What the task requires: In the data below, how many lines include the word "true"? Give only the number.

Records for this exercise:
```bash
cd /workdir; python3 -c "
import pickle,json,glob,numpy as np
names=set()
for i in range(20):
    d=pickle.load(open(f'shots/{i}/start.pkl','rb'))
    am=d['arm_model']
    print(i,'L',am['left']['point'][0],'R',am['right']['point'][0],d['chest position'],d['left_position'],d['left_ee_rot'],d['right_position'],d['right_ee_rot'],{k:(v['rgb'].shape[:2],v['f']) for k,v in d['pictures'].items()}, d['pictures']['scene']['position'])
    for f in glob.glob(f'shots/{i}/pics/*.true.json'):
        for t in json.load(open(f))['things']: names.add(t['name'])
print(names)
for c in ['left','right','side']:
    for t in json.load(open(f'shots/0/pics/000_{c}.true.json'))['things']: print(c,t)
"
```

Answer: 2